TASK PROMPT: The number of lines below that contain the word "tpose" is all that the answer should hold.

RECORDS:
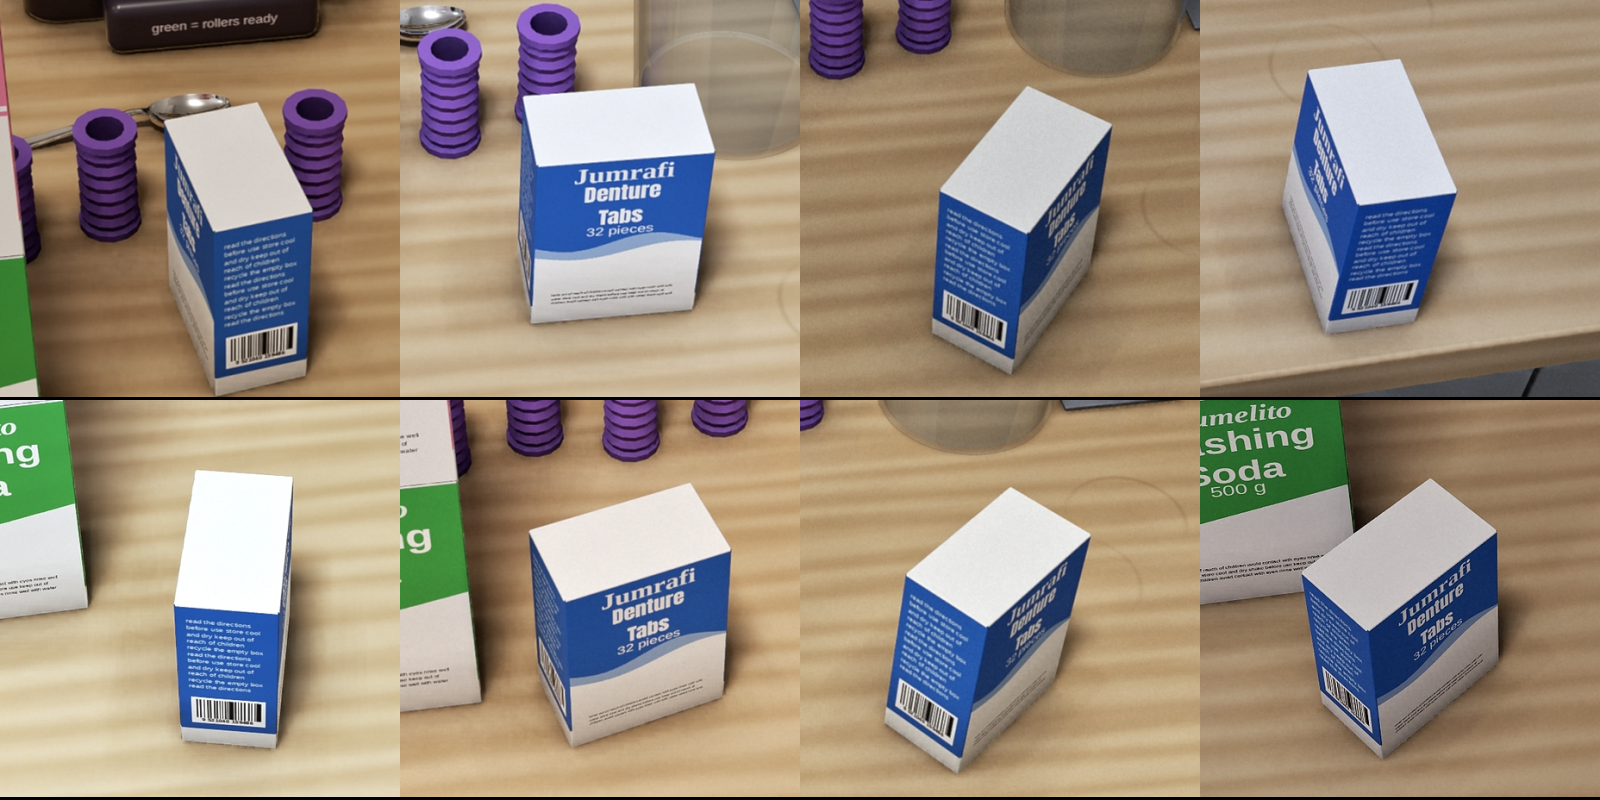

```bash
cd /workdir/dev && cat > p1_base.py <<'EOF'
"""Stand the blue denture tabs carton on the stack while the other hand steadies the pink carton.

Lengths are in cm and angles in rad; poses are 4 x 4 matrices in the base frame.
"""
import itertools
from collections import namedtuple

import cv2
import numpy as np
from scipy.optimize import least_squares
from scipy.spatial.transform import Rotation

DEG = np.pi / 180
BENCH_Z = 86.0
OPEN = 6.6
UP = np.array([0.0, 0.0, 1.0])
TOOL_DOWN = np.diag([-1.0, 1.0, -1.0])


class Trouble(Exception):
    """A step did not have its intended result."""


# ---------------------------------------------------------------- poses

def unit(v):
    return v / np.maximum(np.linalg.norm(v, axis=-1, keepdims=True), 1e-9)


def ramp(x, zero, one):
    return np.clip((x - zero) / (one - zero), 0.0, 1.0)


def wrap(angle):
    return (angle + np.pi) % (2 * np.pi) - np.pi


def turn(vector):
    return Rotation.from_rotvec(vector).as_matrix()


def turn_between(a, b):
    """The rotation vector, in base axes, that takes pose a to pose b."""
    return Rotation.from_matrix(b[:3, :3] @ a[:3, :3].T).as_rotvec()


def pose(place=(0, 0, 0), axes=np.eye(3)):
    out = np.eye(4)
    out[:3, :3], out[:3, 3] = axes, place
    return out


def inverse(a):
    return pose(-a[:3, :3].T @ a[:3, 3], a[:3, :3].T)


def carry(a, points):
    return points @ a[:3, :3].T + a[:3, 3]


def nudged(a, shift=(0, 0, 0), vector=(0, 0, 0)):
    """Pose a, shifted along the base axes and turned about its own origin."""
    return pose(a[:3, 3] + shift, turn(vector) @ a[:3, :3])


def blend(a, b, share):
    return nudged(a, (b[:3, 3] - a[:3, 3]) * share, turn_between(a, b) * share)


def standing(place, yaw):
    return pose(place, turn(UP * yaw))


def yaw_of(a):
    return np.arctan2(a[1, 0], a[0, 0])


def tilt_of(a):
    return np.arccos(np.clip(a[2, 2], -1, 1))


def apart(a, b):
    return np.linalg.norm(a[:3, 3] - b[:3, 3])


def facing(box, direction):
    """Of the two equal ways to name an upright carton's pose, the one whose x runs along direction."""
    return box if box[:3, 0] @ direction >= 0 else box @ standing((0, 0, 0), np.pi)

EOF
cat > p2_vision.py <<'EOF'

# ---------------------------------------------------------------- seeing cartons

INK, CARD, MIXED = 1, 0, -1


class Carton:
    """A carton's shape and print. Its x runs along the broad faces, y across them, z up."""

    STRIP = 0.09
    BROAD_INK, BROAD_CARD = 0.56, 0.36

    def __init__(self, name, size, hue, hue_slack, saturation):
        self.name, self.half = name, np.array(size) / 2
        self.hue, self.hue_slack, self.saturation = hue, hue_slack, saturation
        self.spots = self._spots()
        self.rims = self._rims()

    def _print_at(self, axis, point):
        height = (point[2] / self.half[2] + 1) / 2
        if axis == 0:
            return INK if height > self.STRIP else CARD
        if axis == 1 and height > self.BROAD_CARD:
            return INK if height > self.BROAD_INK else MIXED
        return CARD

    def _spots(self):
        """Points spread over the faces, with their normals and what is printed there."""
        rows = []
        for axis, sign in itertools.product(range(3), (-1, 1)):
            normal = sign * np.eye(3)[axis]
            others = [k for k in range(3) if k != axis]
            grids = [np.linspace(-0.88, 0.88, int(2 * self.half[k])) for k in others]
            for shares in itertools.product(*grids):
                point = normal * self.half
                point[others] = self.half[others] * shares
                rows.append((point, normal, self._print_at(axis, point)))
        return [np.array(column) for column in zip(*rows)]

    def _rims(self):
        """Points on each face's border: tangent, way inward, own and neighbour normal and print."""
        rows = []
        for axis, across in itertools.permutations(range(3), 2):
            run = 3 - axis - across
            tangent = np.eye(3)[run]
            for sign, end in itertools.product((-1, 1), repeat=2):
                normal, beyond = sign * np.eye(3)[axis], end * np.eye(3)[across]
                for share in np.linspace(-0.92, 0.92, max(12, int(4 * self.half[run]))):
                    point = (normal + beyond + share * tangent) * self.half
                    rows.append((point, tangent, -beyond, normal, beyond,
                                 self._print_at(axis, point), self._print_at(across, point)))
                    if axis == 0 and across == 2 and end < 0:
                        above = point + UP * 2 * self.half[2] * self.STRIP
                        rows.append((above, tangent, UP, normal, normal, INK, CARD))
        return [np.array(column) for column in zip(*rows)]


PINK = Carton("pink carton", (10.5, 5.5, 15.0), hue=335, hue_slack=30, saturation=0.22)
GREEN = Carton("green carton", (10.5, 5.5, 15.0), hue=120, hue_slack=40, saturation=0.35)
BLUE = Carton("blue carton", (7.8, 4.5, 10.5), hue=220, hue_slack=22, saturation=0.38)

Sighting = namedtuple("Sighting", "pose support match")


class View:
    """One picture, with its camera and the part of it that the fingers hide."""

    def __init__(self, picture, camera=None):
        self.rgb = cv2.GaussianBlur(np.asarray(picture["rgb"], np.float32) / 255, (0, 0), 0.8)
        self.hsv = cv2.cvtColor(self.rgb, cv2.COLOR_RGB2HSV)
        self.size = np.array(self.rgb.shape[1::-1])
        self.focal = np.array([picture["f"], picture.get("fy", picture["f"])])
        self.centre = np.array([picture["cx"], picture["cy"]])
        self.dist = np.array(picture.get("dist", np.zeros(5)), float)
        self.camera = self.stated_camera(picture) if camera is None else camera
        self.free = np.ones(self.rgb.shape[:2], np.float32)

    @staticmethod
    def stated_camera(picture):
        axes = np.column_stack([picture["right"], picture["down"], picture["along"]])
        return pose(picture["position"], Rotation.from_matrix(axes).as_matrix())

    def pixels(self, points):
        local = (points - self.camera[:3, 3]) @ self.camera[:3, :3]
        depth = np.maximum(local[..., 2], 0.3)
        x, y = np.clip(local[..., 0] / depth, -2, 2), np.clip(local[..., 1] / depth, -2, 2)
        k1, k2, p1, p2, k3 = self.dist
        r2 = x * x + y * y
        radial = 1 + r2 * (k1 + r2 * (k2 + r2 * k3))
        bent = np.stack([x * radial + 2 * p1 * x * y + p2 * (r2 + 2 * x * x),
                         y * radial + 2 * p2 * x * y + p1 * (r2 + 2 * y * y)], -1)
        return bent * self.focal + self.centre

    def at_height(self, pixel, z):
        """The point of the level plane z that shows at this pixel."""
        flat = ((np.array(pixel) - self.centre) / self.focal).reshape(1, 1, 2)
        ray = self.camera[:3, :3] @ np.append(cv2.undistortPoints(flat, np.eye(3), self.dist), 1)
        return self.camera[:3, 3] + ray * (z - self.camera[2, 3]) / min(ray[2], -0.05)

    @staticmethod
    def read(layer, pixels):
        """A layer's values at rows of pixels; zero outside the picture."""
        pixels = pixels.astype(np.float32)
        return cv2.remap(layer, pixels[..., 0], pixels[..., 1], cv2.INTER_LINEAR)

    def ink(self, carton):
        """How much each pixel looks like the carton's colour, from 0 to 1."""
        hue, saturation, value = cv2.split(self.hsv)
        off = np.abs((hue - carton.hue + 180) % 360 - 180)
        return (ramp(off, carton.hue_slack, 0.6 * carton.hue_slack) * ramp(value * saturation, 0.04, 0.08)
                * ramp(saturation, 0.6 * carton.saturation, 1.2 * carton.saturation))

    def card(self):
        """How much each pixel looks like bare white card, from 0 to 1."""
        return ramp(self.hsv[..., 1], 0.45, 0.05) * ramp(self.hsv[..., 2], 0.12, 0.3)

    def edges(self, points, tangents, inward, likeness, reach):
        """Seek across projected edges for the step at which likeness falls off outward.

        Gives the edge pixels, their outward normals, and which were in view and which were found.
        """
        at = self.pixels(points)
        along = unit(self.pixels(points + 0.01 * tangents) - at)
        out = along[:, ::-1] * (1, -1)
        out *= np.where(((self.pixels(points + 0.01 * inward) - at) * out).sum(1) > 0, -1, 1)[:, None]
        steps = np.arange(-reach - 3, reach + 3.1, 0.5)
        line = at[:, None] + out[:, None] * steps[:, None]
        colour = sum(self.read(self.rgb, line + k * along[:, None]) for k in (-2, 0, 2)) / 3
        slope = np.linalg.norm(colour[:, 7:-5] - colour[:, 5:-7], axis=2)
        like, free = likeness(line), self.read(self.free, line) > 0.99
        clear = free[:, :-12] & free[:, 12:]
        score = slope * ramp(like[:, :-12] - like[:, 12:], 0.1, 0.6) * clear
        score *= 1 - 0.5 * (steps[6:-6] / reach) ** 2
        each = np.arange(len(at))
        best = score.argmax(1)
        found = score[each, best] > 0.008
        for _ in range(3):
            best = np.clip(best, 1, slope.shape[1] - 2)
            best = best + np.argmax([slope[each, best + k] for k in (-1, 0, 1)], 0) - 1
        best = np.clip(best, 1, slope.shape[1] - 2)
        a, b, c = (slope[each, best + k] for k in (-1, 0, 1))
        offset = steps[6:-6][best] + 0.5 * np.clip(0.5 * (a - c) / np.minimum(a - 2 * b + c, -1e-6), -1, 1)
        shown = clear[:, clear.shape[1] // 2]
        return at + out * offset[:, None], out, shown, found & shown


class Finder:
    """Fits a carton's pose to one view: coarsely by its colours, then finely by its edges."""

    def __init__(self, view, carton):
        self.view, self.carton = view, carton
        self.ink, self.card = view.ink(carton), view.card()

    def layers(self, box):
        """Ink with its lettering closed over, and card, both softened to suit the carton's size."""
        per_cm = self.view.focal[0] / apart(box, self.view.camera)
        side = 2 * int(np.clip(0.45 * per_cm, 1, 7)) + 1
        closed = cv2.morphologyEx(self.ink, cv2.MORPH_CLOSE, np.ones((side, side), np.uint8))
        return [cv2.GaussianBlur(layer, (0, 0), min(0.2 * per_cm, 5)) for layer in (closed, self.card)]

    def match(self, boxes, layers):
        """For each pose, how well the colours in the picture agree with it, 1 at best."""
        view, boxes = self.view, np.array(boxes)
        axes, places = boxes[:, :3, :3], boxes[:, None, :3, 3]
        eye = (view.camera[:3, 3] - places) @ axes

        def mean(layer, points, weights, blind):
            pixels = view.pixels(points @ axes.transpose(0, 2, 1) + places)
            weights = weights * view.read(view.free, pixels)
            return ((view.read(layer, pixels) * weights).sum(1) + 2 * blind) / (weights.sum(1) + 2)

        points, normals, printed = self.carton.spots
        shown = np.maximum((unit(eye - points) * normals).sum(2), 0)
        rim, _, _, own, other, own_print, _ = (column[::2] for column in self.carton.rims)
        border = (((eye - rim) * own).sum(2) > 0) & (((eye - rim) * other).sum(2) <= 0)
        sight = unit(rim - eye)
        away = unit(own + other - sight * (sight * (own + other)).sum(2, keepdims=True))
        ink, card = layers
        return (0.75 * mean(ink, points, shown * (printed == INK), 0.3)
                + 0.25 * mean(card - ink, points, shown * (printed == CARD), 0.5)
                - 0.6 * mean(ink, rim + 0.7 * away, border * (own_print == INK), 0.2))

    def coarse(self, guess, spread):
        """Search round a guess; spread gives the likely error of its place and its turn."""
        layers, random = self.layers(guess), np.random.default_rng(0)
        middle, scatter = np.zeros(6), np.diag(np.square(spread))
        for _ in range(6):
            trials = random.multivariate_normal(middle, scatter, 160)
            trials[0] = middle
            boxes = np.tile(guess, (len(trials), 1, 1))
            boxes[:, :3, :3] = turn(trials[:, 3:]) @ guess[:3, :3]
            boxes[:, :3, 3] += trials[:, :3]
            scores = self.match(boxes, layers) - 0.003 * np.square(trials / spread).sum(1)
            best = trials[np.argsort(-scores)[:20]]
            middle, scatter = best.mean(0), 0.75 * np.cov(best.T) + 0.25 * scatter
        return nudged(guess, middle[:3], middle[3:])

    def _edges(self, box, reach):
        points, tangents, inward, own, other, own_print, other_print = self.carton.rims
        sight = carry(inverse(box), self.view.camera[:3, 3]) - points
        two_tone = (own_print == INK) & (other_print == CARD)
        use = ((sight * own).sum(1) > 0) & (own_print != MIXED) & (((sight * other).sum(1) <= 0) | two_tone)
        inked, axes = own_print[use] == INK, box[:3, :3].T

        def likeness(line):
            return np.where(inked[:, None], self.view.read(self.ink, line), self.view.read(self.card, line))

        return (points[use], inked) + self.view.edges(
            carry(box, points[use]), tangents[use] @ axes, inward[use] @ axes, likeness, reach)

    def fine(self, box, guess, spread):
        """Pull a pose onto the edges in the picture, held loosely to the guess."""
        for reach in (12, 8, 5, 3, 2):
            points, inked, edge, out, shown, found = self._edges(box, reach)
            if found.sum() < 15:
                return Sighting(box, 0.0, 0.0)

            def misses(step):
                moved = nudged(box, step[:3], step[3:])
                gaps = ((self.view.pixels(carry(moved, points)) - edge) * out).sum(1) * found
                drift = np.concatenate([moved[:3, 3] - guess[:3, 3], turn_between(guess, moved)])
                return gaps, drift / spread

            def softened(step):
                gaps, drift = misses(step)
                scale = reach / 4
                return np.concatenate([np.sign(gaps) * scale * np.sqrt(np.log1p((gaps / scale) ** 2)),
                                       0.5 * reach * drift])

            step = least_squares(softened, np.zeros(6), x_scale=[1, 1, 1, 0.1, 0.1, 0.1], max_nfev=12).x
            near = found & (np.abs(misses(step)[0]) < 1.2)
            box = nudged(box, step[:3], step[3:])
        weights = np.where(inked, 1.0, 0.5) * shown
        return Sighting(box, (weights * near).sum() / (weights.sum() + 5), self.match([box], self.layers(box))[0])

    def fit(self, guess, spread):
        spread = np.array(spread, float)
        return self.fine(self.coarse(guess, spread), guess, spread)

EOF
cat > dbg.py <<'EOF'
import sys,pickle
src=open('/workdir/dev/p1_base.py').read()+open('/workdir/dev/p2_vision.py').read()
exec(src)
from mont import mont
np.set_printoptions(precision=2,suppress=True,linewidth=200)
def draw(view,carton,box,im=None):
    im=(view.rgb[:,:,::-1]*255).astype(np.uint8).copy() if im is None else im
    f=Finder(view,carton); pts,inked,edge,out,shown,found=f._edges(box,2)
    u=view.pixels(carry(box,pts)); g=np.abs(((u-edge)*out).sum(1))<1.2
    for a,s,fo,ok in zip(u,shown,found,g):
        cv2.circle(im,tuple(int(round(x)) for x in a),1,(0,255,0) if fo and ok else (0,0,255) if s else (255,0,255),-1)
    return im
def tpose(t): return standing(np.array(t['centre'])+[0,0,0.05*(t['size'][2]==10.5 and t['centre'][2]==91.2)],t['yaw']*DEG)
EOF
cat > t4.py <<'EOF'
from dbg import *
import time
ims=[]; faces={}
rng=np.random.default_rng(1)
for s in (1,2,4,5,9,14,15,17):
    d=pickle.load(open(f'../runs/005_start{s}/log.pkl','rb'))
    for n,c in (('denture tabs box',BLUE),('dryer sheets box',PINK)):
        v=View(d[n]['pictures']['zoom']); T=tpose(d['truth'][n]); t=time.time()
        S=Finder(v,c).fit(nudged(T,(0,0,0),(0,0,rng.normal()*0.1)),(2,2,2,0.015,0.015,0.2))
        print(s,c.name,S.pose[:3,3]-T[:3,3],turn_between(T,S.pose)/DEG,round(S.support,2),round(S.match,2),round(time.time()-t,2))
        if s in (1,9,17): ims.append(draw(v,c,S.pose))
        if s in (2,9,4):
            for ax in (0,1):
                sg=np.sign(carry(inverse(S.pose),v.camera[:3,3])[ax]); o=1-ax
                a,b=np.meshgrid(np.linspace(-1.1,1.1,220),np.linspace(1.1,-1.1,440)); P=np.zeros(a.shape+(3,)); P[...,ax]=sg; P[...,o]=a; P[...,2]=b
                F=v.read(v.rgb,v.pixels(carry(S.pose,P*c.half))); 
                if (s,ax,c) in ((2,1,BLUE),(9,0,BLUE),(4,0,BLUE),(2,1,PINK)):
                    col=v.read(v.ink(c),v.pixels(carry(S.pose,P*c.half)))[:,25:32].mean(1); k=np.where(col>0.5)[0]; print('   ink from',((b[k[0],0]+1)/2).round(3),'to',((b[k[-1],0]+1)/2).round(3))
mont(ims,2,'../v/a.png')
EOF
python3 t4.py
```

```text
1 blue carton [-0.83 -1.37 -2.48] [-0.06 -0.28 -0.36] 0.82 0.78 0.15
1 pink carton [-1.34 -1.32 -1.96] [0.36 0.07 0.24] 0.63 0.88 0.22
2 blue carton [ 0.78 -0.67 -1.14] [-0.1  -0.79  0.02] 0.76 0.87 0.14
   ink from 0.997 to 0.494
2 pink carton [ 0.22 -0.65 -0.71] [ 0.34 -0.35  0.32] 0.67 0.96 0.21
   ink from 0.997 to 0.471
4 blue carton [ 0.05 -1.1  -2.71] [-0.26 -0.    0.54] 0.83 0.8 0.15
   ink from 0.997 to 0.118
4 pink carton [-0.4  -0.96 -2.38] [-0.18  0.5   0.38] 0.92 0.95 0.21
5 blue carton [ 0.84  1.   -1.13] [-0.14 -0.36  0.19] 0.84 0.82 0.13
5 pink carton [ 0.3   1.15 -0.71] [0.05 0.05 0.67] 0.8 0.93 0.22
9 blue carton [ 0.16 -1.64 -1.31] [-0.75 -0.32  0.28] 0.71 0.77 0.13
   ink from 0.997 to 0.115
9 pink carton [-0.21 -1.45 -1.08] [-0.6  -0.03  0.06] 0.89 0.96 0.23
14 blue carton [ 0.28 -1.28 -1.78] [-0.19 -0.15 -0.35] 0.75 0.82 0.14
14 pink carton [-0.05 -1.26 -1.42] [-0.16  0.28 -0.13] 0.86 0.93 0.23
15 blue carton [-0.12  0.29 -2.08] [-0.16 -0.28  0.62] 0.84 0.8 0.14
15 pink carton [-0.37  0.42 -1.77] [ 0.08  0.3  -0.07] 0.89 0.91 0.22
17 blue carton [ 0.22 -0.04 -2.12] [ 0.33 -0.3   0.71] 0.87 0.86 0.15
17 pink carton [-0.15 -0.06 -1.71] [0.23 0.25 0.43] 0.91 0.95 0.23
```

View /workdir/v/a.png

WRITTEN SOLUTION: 2